Tosí un par de veces, evitando mirarlas, pues me di cuenta de que ellas lo preferían así, y ya estábamos a punto de reemprender la marcha cuando, sin transición, y antes de que tuviéramos tiempo de hacer nada, como una bola de nieve y luego como un alud, por el otro extremo del pasillo avanzó hacia nosotros un grupo compacto de personas vestidas de blanco.

Al llegar a donde estábamos un hombre de pelo revuelto y ojos húmedos se adelantó y cogió a madame Vallejo del brazo, exclamando:

– Ha venido el eminente doctor Lemière.

Sus palabras resonaron como dentro de una iglesia. La luz volvió a decrecer y se me pusieron los pelos de punta: el hombre sólo se había limitado a recitar su latiguillo.

Para acreditar la aseveración un hombrecito gordo en el centro del grupo sonrió a izquierda y derecha, levantó la mano imponiendo silencio y luego la estiró, con dificultad, hasta encontrar la mano enguantada de madame Vallejo.

– Encantado. Acabo de visitar a su esposo. ¡Todos los órganos son nuevos! No veo qué pueda tener en mal estado este hombre. ¿Me permite?

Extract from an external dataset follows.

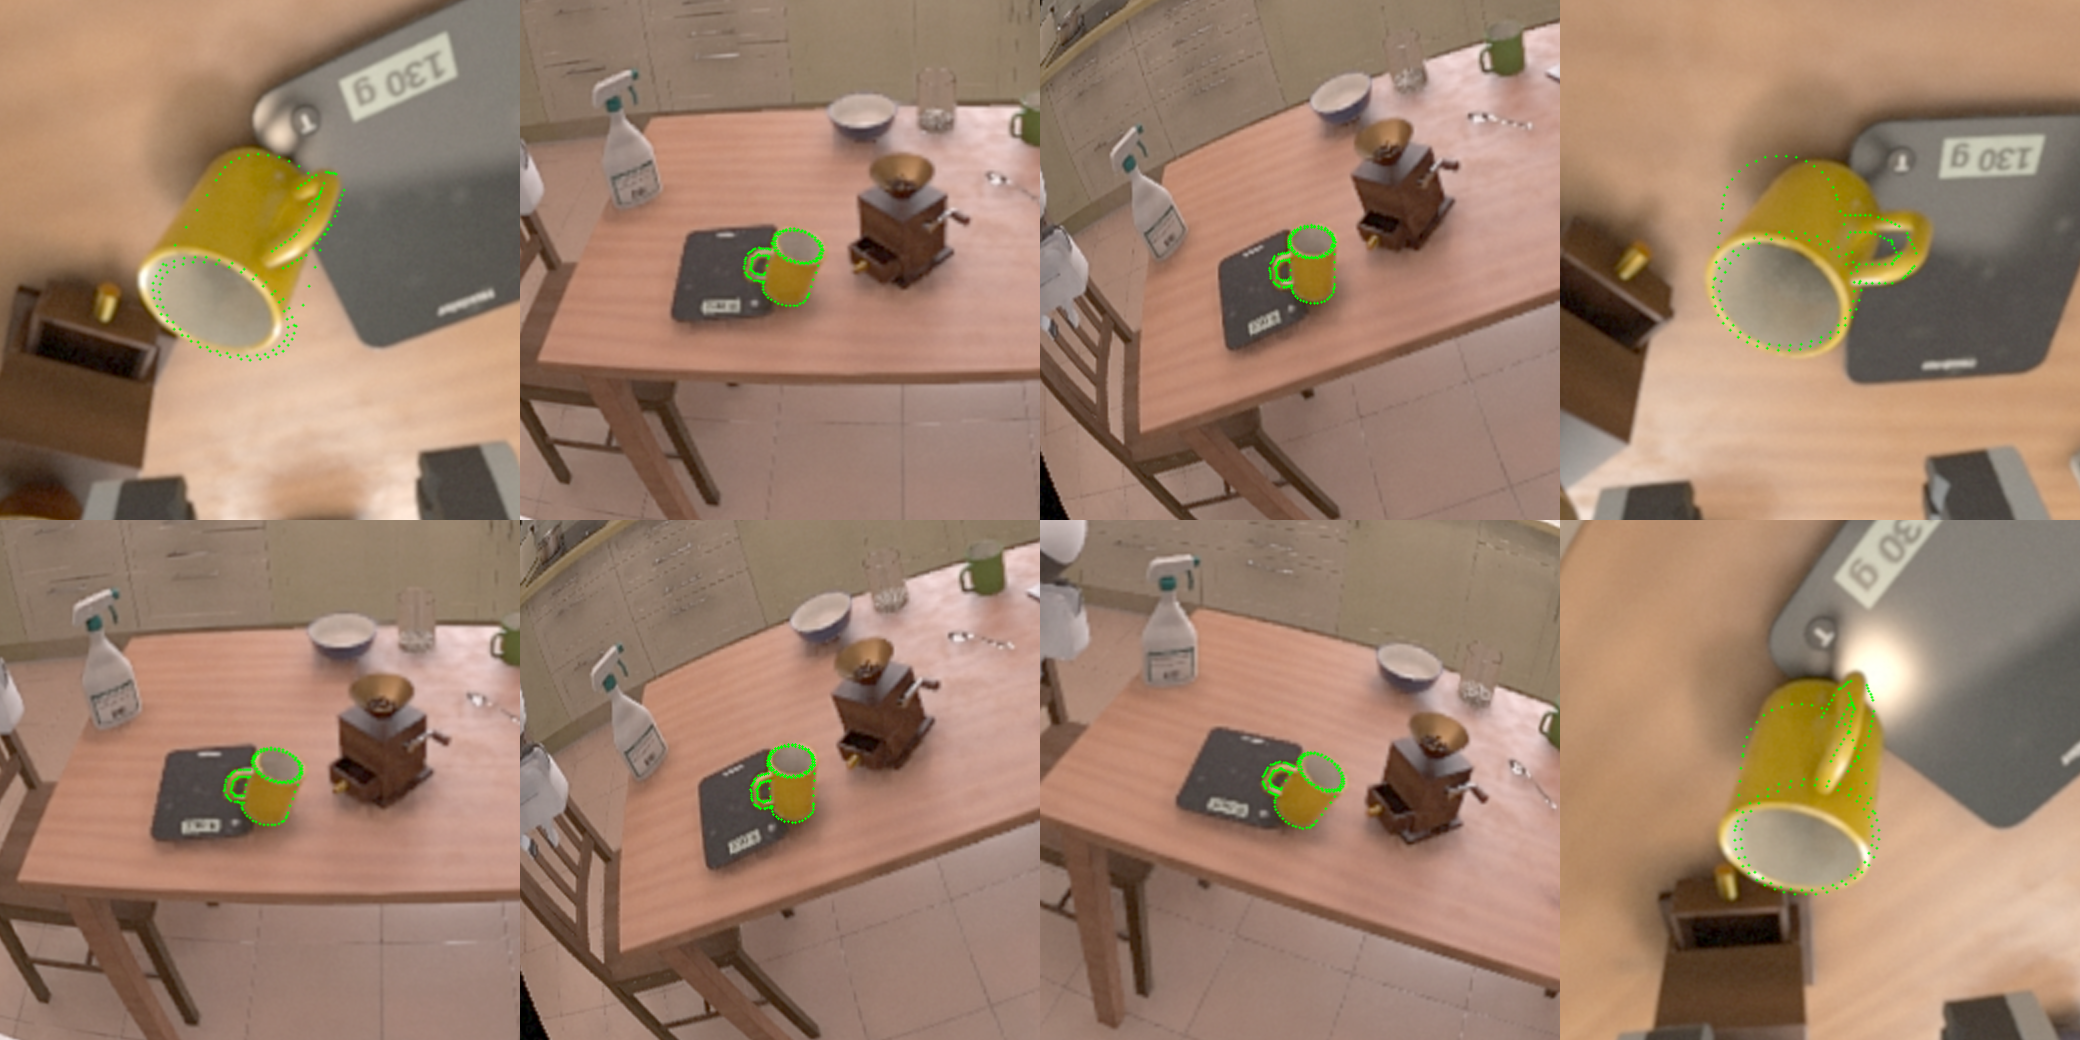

Madame Vallejo siguió al doctor Lemière, sujeta por el codo, hasta el fondo del corredor donde una puerta disfrazaba la naturaleza discoidal del pasillo. Sus figuras, vistas desde mi posición, resultaban empequeñecidas, infantiles. La cabeza blanca del doctor Lemière, que hacía juego con la puerta batiente que le servía de pantalla, ejecutó movimientos cortos y bruscos, afirmando, negando, interrogando; la cabeza de madame Vallejo sólo se movió una vez, en un breve giro que vanamente nos buscaba, como para decirnos adiós.

– Será mejor que nos marchemos -susurró madame Reynaud

Los médicos que acompañaban a Lemière nos observaban con ojos cansados, planos, sin esperanza. Era como ser, de alguna manera, el hombre invisible. Un muchacho alto y bien parecido le hablaba al oído a una muchacha morena y regordeta, de rostro inteligente. Otro sostenía un cuaderno de apuntes y miraba el techo. Detrás de éste había tres que permanecían silenciosos y ecuánimes, con las manos en los bolsillos; a la izquierda un chico rubio se entretenía mirándose la palma de una mano mientras con la otra sostenía un cigarrillo apagado. De espaldas al rubio, el hombre que había presentado a Lemière y que presumiblemente pertenecía a la administración de la clínica escuchaba, casi tocándose las narices, el parloteo de un tipo calvo y de abundante bigote que mantenía contra su pecho por lo menos cuatro enormes libracos de lomos cuarteados.

De entre todos, dos de ellos, los que estaban más apartados del grupo, casi pegados a la pared exterior del pasillo, me parecieron conocidos. Ambos llevaban colgados del cuello sendos estetoscopios.

– Pero debo ver a monsieur Vallejo -protesté en voz baja.

El sonido había desaparecido casi por completo. No supe si había hablado o pensado.

– Ahora no, sígame, se lo explicaré fuera.

Los ojos azules de madame Reynaud parecían agotados, es la blancura, pensé, esta luz artificial.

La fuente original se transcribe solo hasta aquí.